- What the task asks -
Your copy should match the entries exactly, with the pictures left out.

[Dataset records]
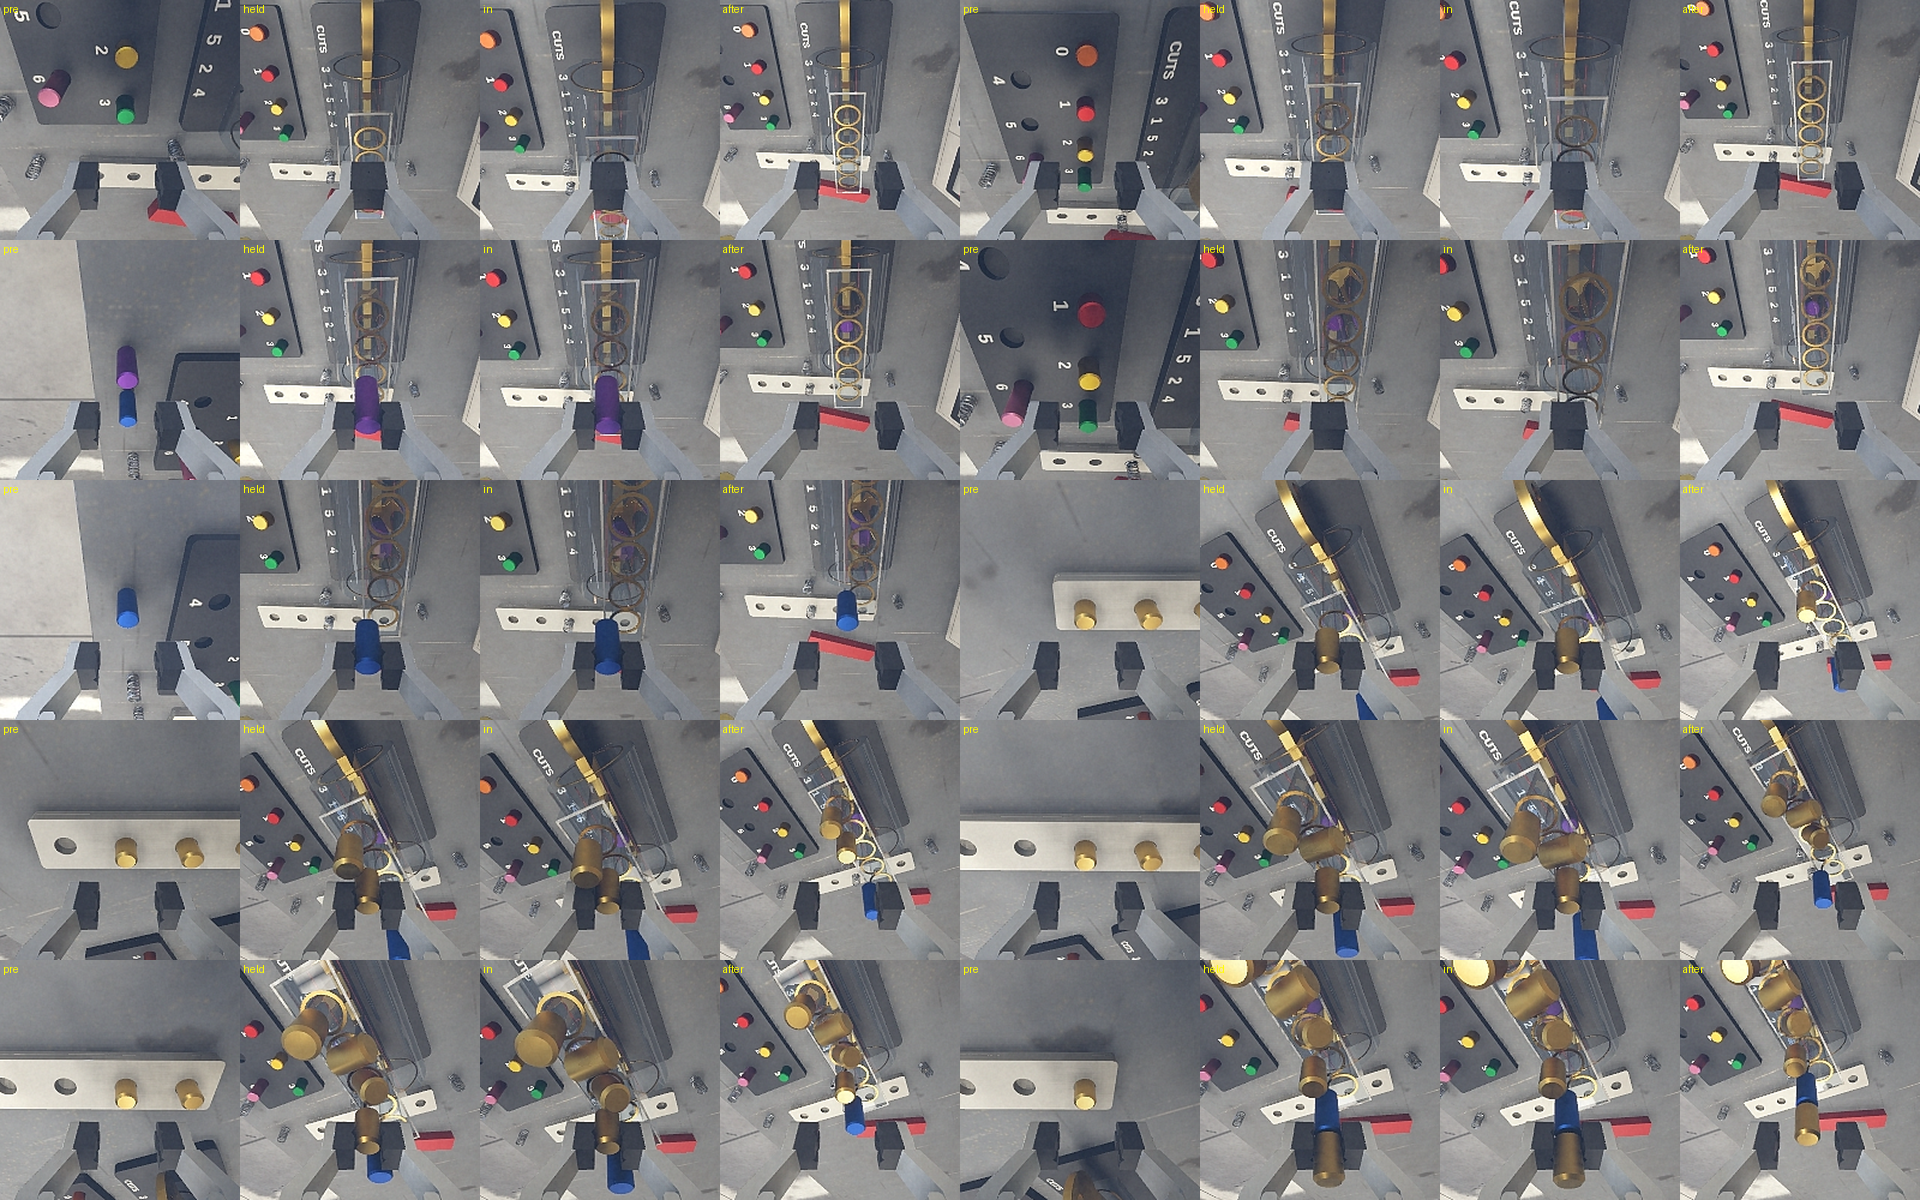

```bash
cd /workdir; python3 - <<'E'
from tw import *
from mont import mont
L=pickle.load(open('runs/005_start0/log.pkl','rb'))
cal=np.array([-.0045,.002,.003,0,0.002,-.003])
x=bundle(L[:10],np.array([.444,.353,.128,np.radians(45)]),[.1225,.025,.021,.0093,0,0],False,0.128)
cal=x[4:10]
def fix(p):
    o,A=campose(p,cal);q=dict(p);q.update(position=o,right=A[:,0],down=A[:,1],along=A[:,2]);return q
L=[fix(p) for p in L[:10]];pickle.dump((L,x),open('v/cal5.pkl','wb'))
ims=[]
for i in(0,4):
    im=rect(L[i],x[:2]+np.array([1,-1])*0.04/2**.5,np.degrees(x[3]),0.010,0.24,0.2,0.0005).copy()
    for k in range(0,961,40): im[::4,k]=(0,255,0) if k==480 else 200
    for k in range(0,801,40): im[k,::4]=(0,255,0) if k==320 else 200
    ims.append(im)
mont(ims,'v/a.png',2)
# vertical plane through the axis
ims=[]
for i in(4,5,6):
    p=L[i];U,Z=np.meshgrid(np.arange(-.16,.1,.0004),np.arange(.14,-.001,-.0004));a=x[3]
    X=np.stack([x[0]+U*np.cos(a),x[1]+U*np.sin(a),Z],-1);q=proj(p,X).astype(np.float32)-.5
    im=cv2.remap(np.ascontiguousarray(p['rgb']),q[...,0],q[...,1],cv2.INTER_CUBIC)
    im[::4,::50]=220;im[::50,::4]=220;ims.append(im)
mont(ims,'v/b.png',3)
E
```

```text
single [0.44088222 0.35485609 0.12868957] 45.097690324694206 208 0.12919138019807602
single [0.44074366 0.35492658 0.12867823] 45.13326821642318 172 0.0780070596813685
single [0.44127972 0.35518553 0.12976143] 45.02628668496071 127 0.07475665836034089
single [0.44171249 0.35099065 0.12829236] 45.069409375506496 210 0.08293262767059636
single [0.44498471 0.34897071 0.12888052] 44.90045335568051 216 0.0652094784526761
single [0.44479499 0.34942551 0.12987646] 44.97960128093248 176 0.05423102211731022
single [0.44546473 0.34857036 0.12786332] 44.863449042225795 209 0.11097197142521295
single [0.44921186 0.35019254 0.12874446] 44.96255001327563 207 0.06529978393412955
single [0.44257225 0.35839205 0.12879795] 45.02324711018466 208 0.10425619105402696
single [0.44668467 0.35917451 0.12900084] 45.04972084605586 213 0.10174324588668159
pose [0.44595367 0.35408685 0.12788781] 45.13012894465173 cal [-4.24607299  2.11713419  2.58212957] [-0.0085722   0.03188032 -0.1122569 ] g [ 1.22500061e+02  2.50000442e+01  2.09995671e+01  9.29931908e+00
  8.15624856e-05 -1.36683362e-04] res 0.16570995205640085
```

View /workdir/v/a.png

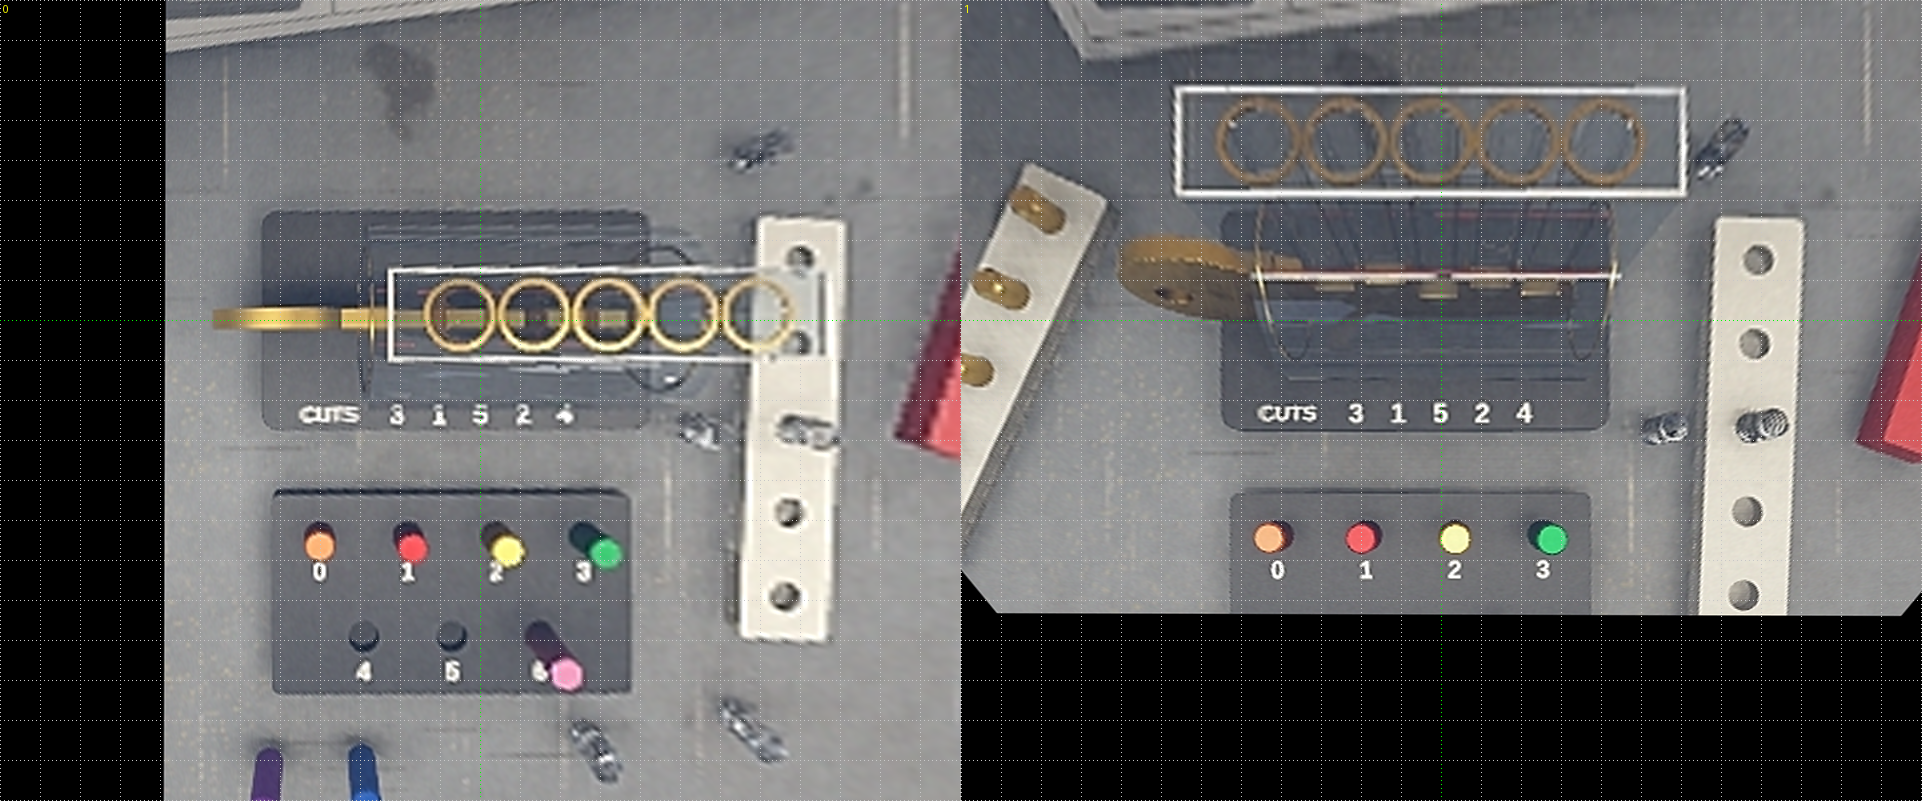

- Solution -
```bash
cd /workdir; python3 - <<'E'
from tw import *
from mont import mont
L=pickle.load(open('runs/005_start0/log.pkl','rb'))
cal=np.array([-.0045,.002,.003,0,0.002,-.003])
x=bundle(L[:10],np.array([.444,.353,.128,np.radians(45)]),[.1225,.025,.021,.0093,0,0],False,0.128)
cal=x[4:10]
def fix(p):
    o,A=campose(p,cal);q=dict(p);q.update(position=o,right=A[:,0],down=A[:,1],along=A[:,2]);return q
L=[fix(p) for p in L[:10]];pickle.dump((L,x),open('v/cal5.pkl','wb'))
ims=[]
for i in(0,4):
    im=rect(L[i],x[:2]+np.array([1,-1])*0.04/2**.5,np.degrees(x[3]),0.010,0.24,0.2,0.0005).copy()
    for k in range(0,961,40): im[::4,k]=(0,255,0) if k==480 else 200
    for k in range(0,801,40): im[k,::4]=(0,255,0) if k==320 else 200
    ims.append(im)
mont(ims,'v/a.png',2)
# vertical plane through the axis
ims=[]
for i in(4,5,6):
    p=L[i];U,Z=np.meshgrid(np.arange(-.16,.1,.0004),np.arange(.14,-.001,-.0004));a=x[3]
    X=np.stack([x[0]+U*np.cos(a),x[1]+U*np.sin(a),Z],-1);q=proj(p,X).astype(np.float32)-.5
    im=cv2.remap(np.ascontiguousarray(p['rgb']),q[...,0],q[...,1],cv2.INTER_CUBIC)
    im[::4,::50]=220;im[::50,::4]=220;ims.append(im)
mont(ims,'v/b.png',3)
E
```

```text
single [0.44088222 0.35485609 0.12868957] 45.097690324694206 208 0.12919138019807602
single [0.44074366 0.35492658 0.12867823] 45.13326821642318 172 0.0780070596813685
single [0.44127972 0.35518553 0.12976143] 45.02628668496071 127 0.07475665836034089
single [0.44171249 0.35099065 0.12829236] 45.069409375506496 210 0.08293262767059636
single [0.44498471 0.34897071 0.12888052] 44.90045335568051 216 0.0652094784526761
single [0.44479499 0.34942551 0.12987646] 44.97960128093248 176 0.05423102211731022
single [0.44546473 0.34857036 0.12786332] 44.863449042225795 209 0.11097197142521295
single [0.44921186 0.35019254 0.12874446] 44.96255001327563 207 0.06529978393412955
single [0.44257225 0.35839205 0.12879795] 45.02324711018466 208 0.10425619105402696
single [0.44668467 0.35917451 0.12900084] 45.04972084605586 213 0.10174324588668159
pose [0.44595367 0.35408685 0.12788781] 45.13012894465173 cal [-4.24607299  2.11713419  2.58212957] [-0.0085722   0.03188032 -0.1122569 ] g [ 1.22500061e+02  2.50000442e+01  2.09995671e+01  9.29931908e+00
  8.15624856e-05 -1.36683362e-04] res 0.16570995205640085
```

View /workdir/v/a.png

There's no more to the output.